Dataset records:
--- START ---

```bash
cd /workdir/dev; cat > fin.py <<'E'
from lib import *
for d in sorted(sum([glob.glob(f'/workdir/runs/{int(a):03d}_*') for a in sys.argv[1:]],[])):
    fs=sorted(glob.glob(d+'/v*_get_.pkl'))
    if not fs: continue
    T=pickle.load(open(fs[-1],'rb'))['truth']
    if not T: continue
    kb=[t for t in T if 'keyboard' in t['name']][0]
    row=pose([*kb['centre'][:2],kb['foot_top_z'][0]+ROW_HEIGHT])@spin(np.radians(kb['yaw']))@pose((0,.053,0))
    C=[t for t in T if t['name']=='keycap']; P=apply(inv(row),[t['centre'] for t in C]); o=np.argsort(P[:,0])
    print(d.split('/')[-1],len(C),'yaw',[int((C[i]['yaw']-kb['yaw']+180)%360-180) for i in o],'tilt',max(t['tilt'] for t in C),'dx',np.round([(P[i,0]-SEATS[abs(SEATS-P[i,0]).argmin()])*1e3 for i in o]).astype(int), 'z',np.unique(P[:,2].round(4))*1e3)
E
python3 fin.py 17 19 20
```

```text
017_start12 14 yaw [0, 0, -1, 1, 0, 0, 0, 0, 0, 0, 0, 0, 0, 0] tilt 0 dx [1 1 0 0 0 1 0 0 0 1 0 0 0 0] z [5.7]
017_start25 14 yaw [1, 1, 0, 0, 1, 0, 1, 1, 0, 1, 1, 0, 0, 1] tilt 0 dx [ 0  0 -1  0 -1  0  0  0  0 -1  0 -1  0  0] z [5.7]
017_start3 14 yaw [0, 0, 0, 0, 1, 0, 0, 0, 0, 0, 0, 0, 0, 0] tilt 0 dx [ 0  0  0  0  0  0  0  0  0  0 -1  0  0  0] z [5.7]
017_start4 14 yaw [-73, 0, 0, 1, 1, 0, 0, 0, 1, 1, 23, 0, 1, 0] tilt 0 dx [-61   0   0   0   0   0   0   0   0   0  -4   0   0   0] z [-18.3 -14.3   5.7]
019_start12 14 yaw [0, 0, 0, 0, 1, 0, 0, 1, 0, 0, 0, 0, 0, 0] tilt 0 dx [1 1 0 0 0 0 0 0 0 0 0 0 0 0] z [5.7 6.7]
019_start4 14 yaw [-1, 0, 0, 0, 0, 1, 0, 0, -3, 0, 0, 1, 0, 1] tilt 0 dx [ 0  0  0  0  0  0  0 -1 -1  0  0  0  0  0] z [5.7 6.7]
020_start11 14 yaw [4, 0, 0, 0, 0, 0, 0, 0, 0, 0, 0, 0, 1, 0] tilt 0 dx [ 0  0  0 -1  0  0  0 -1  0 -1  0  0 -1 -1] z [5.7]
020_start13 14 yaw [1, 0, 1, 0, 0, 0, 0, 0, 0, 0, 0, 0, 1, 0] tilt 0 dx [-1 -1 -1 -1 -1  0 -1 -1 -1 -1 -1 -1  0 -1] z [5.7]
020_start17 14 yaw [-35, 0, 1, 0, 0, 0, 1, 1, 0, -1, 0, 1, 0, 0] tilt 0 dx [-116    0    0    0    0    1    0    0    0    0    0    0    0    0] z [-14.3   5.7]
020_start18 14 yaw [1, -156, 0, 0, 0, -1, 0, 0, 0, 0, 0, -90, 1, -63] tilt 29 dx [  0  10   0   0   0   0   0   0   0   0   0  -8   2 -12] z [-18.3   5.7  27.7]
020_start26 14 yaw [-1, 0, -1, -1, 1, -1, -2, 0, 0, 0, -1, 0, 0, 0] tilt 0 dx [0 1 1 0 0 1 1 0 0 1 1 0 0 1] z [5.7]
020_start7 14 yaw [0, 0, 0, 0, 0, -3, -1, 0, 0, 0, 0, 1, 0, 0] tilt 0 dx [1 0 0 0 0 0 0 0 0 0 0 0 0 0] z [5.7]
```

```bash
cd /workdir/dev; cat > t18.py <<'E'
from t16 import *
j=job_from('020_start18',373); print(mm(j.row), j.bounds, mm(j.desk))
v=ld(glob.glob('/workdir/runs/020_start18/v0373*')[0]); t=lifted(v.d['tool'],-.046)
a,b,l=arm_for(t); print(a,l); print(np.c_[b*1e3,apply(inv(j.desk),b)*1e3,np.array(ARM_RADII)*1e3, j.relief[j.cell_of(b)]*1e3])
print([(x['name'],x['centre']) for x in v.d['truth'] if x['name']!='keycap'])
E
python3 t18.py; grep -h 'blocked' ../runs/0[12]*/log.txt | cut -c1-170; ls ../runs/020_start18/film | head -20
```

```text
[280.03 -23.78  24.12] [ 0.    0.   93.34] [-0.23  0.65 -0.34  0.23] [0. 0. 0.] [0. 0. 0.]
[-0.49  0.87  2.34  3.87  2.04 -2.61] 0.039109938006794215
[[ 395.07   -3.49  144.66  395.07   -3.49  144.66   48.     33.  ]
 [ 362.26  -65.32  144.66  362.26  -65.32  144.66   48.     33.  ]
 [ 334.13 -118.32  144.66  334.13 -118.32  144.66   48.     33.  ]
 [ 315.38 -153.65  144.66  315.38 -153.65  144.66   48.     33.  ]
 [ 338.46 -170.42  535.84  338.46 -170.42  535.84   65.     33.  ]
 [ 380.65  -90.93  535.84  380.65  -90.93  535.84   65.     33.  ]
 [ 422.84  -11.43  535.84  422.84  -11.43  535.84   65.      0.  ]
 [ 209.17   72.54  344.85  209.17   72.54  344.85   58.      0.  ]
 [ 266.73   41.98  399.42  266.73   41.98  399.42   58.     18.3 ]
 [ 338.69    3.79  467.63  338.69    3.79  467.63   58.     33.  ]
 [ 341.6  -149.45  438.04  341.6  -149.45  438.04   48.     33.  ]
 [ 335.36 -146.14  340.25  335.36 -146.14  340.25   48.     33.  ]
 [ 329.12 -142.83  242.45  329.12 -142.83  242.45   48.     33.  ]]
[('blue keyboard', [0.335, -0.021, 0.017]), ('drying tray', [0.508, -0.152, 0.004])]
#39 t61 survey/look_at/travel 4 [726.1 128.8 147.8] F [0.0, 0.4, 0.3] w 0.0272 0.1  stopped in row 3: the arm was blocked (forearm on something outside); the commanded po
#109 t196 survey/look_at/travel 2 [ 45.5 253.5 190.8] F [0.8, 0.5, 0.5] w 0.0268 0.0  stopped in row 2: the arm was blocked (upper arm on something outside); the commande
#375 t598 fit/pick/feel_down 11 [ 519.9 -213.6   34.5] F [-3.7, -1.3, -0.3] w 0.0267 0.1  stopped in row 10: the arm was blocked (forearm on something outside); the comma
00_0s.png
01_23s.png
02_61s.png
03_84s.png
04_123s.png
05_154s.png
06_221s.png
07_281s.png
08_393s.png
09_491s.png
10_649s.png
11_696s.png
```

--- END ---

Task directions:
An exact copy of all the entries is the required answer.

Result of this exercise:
```bash
cd /workdir/dev; cat > fin.py <<'E'
from lib import *
for d in sorted(sum([glob.glob(f'/workdir/runs/{int(a):03d}_*') for a in sys.argv[1:]],[])):
    fs=sorted(glob.glob(d+'/v*_get_.pkl'))
    if not fs: continue
    T=pickle.load(open(fs[-1],'rb'))['truth']
    if not T: continue
    kb=[t for t in T if 'keyboard' in t['name']][0]
    row=pose([*kb['centre'][:2],kb['foot_top_z'][0]+ROW_HEIGHT])@spin(np.radians(kb['yaw']))@pose((0,.053,0))
    C=[t for t in T if t['name']=='keycap']; P=apply(inv(row),[t['centre'] for t in C]); o=np.argsort(P[:,0])
    print(d.split('/')[-1],len(C),'yaw',[int((C[i]['yaw']-kb['yaw']+180)%360-180) for i in o],'tilt',max(t['tilt'] for t in C),'dx',np.round([(P[i,0]-SEATS[abs(SEATS-P[i,0]).argmin()])*1e3 for i in o]).astype(int), 'z',np.unique(P[:,2].round(4))*1e3)
E
python3 fin.py 17 19 20
```

```text
017_start12 14 yaw [0, 0, -1, 1, 0, 0, 0, 0, 0, 0, 0, 0, 0, 0] tilt 0 dx [1 1 0 0 0 1 0 0 0 1 0 0 0 0] z [5.7]
017_start25 14 yaw [1, 1, 0, 0, 1, 0, 1, 1, 0, 1, 1, 0, 0, 1] tilt 0 dx [ 0  0 -1  0 -1  0  0  0  0 -1  0 -1  0  0] z [5.7]
017_start3 14 yaw [0, 0, 0, 0, 1, 0, 0, 0, 0, 0, 0, 0, 0, 0] tilt 0 dx [ 0  0  0  0  0  0  0  0  0  0 -1  0  0  0] z [5.7]
017_start4 14 yaw [-73, 0, 0, 1, 1, 0, 0, 0, 1, 1, 23, 0, 1, 0] tilt 0 dx [-61   0   0   0   0   0   0   0   0   0  -4   0   0   0] z [-18.3 -14.3   5.7]
019_start12 14 yaw [0, 0, 0, 0, 1, 0, 0, 1, 0, 0, 0, 0, 0, 0] tilt 0 dx [1 1 0 0 0 0 0 0 0 0 0 0 0 0] z [5.7 6.7]
019_start4 14 yaw [-1, 0, 0, 0, 0, 1, 0, 0, -3, 0, 0, 1, 0, 1] tilt 0 dx [ 0  0  0  0  0  0  0 -1 -1  0  0  0  0  0] z [5.7 6.7]
020_start11 14 yaw [4, 0, 0, 0, 0, 0, 0, 0, 0, 0, 0, 0, 1, 0] tilt 0 dx [ 0  0  0 -1  0  0  0 -1  0 -1  0  0 -1 -1] z [5.7]
020_start13 14 yaw [1, 0, 1, 0, 0, 0, 0, 0, 0, 0, 0, 0, 1, 0] tilt 0 dx [-1 -1 -1 -1 -1  0 -1 -1 -1 -1 -1 -1  0 -1] z [5.7]
020_start17 14 yaw [-35, 0, 1, 0, 0, 0, 1, 1, 0, -1, 0, 1, 0, 0] tilt 0 dx [-116    0    0    0    0    1    0    0    0    0    0    0    0    0] z [-14.3   5.7]
020_start18 14 yaw [1, -156, 0, 0, 0, -1, 0, 0, 0, 0, 0, -90, 1, -63] tilt 29 dx [  0  10   0   0   0   0   0   0   0   0   0  -8   2 -12] z [-18.3   5.7  27.7]
020_start26 14 yaw [-1, 0, -1, -1, 1, -1, -2, 0, 0, 0, -1, 0, 0, 0] tilt 0 dx [0 1 1 0 0 1 1 0 0 1 1 0 0 1] z [5.7]
020_start7 14 yaw [0, 0, 0, 0, 0, -3, -1, 0, 0, 0, 0, 1, 0, 0] tilt 0 dx [1 0 0 0 0 0 0 0 0 0 0 0 0 0] z [5.7]
```

```bash
cd /workdir/dev; cat > t18.py <<'E'
from t16 import *
j=job_from('020_start18',373); print(mm(j.row), j.bounds, mm(j.desk))
v=ld(glob.glob('/workdir/runs/020_start18/v0373*')[0]); t=lifted(v.d['tool'],-.046)
a,b,l=arm_for(t); print(a,l); print(np.c_[b*1e3,apply(inv(j.desk),b)*1e3,np.array(ARM_RADII)*1e3, j.relief[j.cell_of(b)]*1e3])
print([(x['name'],x['centre']) for x in v.d['truth'] if x['name']!='keycap'])
E
python3 t18.py; grep -h 'blocked' ../runs/0[12]*/log.txt | cut -c1-170; ls ../runs/020_start18/film | head -20
```

```text
[280.03 -23.78  24.12] [ 0.    0.   93.34] [-0.23  0.65 -0.34  0.23] [0. 0. 0.] [0. 0. 0.]
[-0.49  0.87  2.34  3.87  2.04 -2.61] 0.039109938006794215
[[ 395.07   -3.49  144.66  395.07   -3.49  144.66   48.     33.  ]
 [ 362.26  -65.32  144.66  362.26  -65.32  144.66   48.     33.  ]
 [ 334.13 -118.32  144.66  334.13 -118.32  144.66   48.     33.  ]
 [ 315.38 -153.65  144.66  315.38 -153.65  144.66   48.     33.  ]
 [ 338.46 -170.42  535.84  338.46 -170.42  535.84   65.     33.  ]
 [ 380.65  -90.93  535.84  380.65  -90.93  535.84   65.     33.  ]
 [ 422.84  -11.43  535.84  422.84  -11.43  535.84   65.      0.  ]
 [ 209.17   72.54  344.85  209.17   72.54  344.85   58.      0.  ]
 [ 266.73   41.98  399.42  266.73   41.98  399.42   58.     18.3 ]
 [ 338.69    3.79  467.63  338.69    3.79  467.63   58.     33.  ]
 [ 341.6  -149.45  438.04  341.6  -149.45  438.04   48.     33.  ]
 [ 335.36 -146.14  340.25  335.36 -146.14  340.25   48.     33.  ]
 [ 329.12 -142.83  242.45  329.12 -142.83  242.45   48.     33.  ]]
[('blue keyboard', [0.335, -0.021, 0.017]), ('drying tray', [0.508, -0.152, 0.004])]
#39 t61 survey/look_at/travel 4 [726.1 128.8 147.8] F [0.0, 0.4, 0.3] w 0.0272 0.1  stopped in row 3: the arm was blocked (forearm on something outside); the commanded po
#109 t196 survey/look_at/travel 2 [ 45.5 253.5 190.8] F [0.8, 0.5, 0.5] w 0.0268 0.0  stopped in row 2: the arm was blocked (upper arm on something outside); the commande
#375 t598 fit/pick/feel_down 11 [ 519.9 -213.6   34.5] F [-3.7, -1.3, -0.3] w 0.0267 0.1  stopped in row 10: the arm was blocked (forearm on something outside); the comma
00_0s.png
01_23s.png
02_61s.png
03_84s.png
04_123s.png
05_154s.png
06_221s.png
07_281s.png
08_393s.png
09_491s.png
10_649s.png
11_696s.png
```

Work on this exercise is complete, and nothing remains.